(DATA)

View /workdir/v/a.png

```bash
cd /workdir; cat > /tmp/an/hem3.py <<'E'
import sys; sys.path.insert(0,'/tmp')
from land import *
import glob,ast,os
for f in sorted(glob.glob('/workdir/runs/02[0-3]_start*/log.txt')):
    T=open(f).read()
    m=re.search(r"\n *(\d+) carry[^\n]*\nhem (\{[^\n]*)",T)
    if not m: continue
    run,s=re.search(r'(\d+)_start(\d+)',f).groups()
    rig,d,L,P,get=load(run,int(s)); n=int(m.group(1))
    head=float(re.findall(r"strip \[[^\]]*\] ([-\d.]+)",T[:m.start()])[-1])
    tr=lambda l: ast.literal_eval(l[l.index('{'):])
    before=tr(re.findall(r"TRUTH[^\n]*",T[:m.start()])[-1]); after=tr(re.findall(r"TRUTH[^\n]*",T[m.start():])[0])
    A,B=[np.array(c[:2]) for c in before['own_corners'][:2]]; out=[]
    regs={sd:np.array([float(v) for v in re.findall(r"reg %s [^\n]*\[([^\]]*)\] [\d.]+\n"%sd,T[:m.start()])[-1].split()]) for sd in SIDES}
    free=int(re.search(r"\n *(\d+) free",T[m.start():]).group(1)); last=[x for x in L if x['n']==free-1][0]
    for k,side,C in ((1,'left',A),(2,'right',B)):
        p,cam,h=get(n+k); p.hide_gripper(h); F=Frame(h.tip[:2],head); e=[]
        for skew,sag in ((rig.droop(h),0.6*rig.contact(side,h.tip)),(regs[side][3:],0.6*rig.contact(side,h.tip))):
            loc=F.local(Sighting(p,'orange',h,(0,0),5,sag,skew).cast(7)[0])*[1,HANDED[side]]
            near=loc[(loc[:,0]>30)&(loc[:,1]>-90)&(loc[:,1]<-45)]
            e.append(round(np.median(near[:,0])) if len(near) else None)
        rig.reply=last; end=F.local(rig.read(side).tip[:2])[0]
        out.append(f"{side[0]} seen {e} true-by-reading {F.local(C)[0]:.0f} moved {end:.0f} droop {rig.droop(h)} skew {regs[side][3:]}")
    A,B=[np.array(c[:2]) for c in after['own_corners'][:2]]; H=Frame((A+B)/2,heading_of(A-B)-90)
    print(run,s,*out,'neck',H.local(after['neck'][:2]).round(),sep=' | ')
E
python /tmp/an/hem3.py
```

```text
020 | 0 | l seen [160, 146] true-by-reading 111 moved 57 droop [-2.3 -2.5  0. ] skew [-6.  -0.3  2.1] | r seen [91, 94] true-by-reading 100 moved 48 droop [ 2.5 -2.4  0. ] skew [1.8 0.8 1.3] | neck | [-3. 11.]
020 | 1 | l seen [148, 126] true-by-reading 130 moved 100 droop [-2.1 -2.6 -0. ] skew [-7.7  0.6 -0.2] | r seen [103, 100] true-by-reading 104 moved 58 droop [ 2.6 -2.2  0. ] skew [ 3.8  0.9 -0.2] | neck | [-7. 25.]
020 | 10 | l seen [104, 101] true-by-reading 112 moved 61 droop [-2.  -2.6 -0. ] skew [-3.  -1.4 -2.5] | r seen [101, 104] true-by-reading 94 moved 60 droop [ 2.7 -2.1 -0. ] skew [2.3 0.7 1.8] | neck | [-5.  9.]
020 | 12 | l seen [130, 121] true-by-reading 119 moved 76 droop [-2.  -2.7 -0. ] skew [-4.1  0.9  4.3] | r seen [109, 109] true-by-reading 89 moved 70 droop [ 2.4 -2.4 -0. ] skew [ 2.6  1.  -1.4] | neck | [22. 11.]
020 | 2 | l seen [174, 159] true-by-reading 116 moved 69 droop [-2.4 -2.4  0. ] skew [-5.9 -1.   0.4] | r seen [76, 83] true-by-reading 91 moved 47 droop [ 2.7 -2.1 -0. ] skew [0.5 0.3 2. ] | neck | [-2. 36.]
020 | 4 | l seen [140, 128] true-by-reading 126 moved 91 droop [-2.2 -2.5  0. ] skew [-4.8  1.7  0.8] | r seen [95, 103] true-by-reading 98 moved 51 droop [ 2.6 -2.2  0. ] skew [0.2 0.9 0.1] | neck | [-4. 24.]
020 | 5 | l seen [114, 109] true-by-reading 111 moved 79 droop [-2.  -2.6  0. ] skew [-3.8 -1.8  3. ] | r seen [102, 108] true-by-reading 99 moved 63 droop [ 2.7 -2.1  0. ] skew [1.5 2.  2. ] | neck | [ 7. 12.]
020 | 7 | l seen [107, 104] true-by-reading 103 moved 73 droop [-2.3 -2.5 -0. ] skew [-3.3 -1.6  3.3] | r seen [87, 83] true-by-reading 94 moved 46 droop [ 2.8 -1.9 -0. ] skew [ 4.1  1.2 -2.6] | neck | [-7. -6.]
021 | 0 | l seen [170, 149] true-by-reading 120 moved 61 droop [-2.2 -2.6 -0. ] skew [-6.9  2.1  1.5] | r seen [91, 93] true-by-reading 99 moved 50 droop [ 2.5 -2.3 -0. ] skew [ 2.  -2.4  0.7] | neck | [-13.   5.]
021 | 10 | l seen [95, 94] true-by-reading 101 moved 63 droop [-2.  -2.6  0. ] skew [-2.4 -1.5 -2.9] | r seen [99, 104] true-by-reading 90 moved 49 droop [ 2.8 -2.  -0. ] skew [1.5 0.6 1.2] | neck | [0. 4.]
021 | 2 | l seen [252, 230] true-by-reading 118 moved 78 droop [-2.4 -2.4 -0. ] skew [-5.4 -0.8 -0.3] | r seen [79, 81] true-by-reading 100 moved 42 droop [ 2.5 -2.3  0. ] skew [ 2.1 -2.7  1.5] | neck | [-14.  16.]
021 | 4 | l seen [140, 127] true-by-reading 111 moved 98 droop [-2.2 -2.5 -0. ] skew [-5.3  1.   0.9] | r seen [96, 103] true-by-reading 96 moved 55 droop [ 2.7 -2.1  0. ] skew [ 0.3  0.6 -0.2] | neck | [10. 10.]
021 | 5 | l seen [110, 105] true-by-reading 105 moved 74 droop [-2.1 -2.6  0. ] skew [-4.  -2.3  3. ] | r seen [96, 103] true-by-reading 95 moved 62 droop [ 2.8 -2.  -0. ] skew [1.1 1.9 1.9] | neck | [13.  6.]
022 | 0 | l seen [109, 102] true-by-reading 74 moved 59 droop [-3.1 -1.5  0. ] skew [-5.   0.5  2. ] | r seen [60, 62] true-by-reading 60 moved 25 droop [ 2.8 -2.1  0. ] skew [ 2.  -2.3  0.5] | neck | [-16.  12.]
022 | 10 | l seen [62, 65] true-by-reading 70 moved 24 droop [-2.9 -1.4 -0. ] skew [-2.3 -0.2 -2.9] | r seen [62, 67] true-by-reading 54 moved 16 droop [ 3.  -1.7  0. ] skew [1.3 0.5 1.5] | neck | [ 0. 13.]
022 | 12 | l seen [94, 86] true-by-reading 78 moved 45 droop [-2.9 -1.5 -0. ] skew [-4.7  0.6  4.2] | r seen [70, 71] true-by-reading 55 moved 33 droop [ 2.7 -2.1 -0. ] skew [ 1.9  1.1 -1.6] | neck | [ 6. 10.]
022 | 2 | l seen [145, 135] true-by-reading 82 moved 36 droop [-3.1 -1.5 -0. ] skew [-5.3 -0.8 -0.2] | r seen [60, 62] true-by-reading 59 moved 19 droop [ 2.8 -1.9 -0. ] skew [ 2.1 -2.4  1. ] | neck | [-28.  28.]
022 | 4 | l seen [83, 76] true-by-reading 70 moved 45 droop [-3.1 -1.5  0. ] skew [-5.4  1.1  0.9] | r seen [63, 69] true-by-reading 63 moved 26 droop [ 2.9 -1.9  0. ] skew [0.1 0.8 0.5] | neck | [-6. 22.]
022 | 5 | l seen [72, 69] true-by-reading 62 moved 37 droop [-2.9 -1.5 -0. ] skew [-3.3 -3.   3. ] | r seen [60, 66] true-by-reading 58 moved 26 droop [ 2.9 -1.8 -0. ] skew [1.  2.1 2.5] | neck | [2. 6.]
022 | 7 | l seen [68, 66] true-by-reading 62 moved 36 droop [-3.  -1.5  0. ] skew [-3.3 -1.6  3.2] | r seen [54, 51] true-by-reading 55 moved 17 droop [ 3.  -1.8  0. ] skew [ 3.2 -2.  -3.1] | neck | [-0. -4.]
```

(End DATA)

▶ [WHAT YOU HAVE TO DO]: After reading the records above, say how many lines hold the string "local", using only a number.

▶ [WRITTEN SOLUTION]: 4